There is an immediate need for startups to handle the crisis around the outbreak of the novel coronavirus, from diagnostics to identify potential carriers of the virus to assisting the treatment of patients with respiratory symptoms. As we get a grip on this crisis though, what’s going to help the world stop the next pandemic and improve health security for all?

MIT Solve is hoping to galvanize more entrepreneurs to investigate and improve the world of health security, launching a new “global challenge” through its program that will help fund companies, non-profits, academic research projects, and even individual ideas through its marketplace of funding partners. The program’s current application deadline is June 18th.
It’s a special program that we have profiled before on Extra Crunch. Designed to take a much broader approach to innovation, MIT Solve brings together a diverse coalition of funders and networks them with a heterogeneous collection of projects and organizations focused around its pillars of health, education, economic prosperity, and sustainability.

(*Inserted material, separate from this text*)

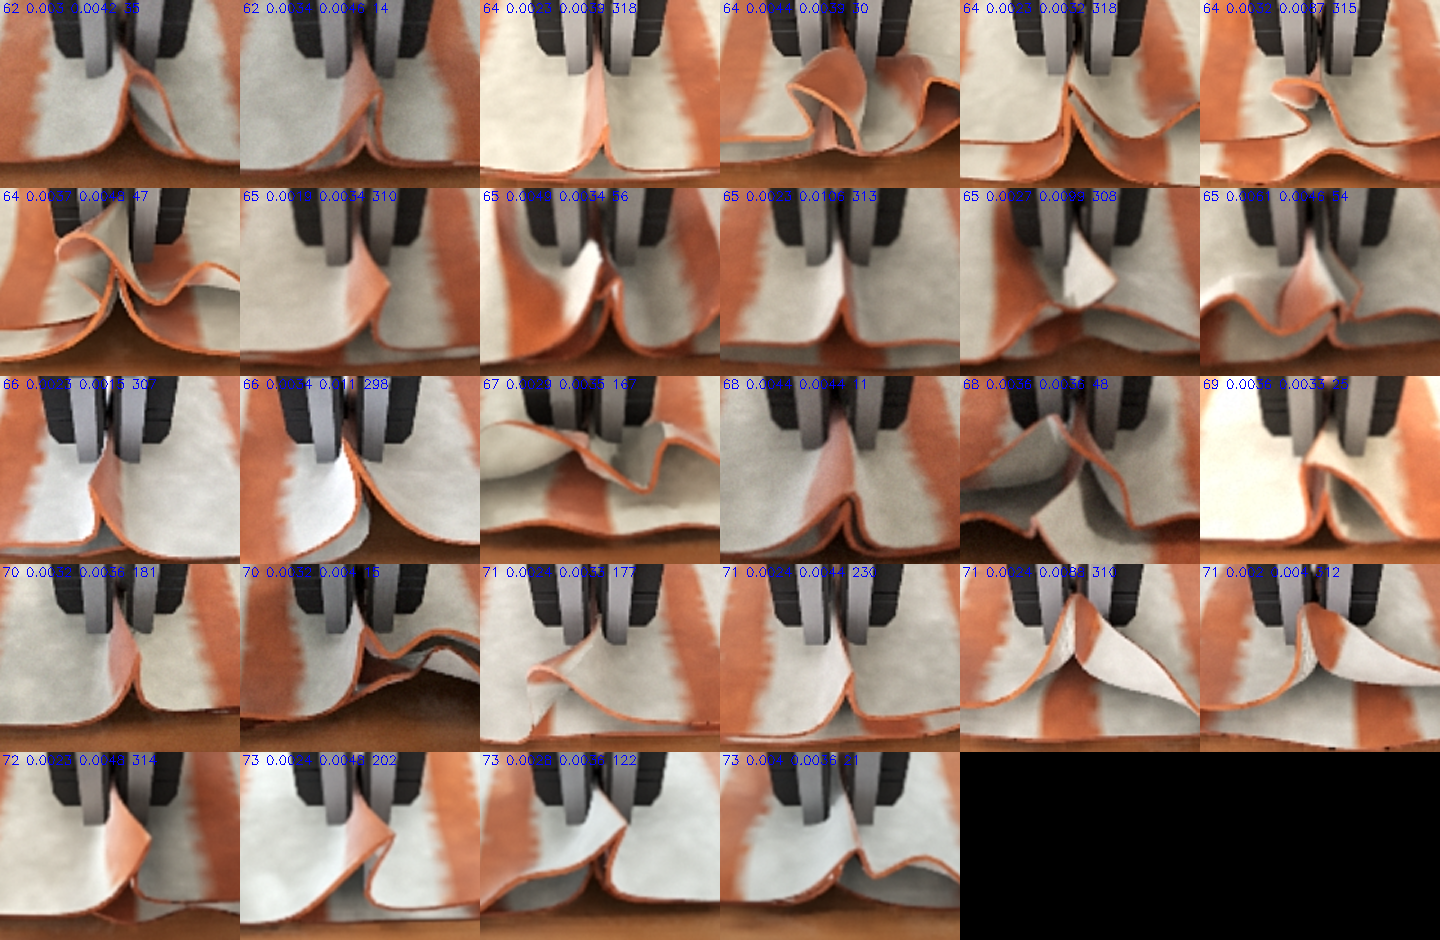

Solve, MIT’s take on social innovation challenges, may be different enough to work

The program’s new challenge around health security joins four other challenges around inclusive entrepreneurship, learning for girls and women, sustainable food systems, and maternal and newborn health. It’s an attempt, Executive Director Alex Amouyel explained, to respond more rapidly to big issues facing humanity.
“Usually, how we design a challenge is we crowdsource the challenge itself,” Amouyel said. The program uses an open innovation method to take a bottoms-up approach to discover persistent challenges that might be overlooked by traditional business model innovation. The program holds design workshops, conducts online voting, and spends potentially up to six months to determine what challenges it will publish each year. The health security challenge is shortcutting that lengthy process given the immediate need for improvements in that area.
Amouyel said that the team expects to select a final list of about 35 winners, or roughly seven for each of the five challenges being hosted. She emphasized that they are taking a “venture portfolio” approach to each challenge, selecting individuals and teams that have “diversity in technology, in the business model, in the geography and in the people who are proposing it.” Multifaceted challenges require many different solutions to tackle.
For winners, they get joint access to a pool of more than a million dollars in funding from the program’s partners, and also mentorship to accelerate their projects, locking in critical proof points and user validations in the process. “We are bringing together the resources to help them achieve that next stage,” Amouyel said.
The program has been around since late 2015, and so far, has disbursed about $14 million in funding.
Finally, the program’s application is also synchronized with a free course at edX called “Business and Impact Planning for Social Enterprises” which teaches students how to build a business plan and an impact blueprint. The hope is that the course can help onramp individuals and teams and teach them how to funding opportunities like Solve.